Hollis Republican State House candidates debate issues

HOLLIS – Four Republican candidates – two incumbents and two political newcomers – are vying to be the GOP nominees for the two seats in state House District 27 in Hollis.

All four were in the Lawrence Barn community center this week for a debate sponsored by Granite Grok, a conservative website co-founded by Skip Murphy, of Guilford, who moderated the event.

The newcomers, Donna Levasseur and Dr. James Kelly, a Nashua physician, are on the GOP ballot for the Sept. 11 primary, along with incumbents Jim Belanger and Carolyn Gargasz.

Levasseur said she has been endorsed by Hollis Selectmen Mark LeDoux and Frank Cadwell, as well as Cornerstone Action, the legislative arm of a conservative think tank.

Gargasz, a 20-year veteran of the House, said her focus has been on women and families. She hopes to eliminate redundant laws.

One of the first questions from Murphy, who wanted “yes” or “no” answers, concerned unfunded mandates from the state. Levasseur said she would oppose them, while Belanger and Gargasz said the issues are too complicated for a one-word answer. Kelly called unfunded mandates “tyranny.”
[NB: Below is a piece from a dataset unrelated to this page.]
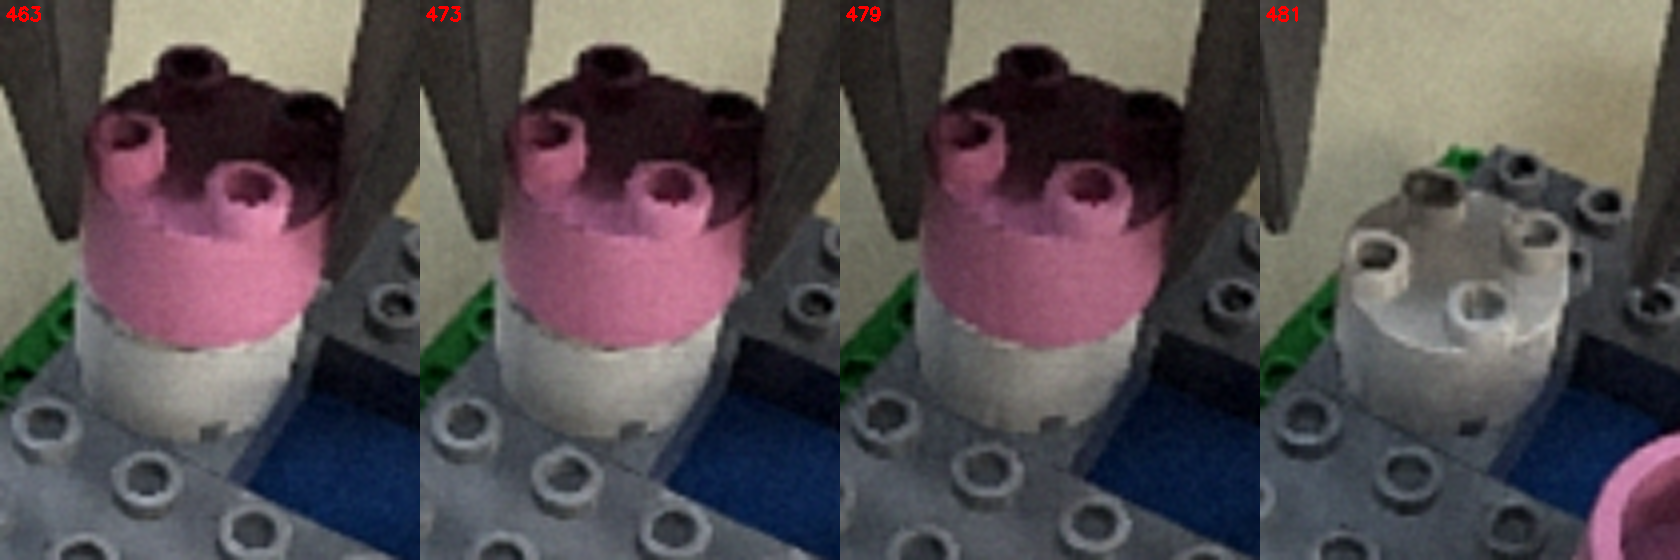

Kelly and Levasseur were equally emphatic about their opposition to “red-flag” laws, which may make it easier for police to seize firearms. Gargasz mentioned domestic violence and called it a “huge issue that needs study.” Belanger said he supports the right to bear arms, but not necessarily in every case.

A panel consisting of Hollis Republicans Raul Blanche and Steve Pucci also asked questions, starting with the New Hampshire retirement system and health insurance for public employees.

Belanger, a Navy Vietnam veteran who has served eight years in the House, recited a long list of public service activities in which he has participated, including the Veterans of Foreign Wars and Scouts, while also serving as a town moderator and on various town boards and committees.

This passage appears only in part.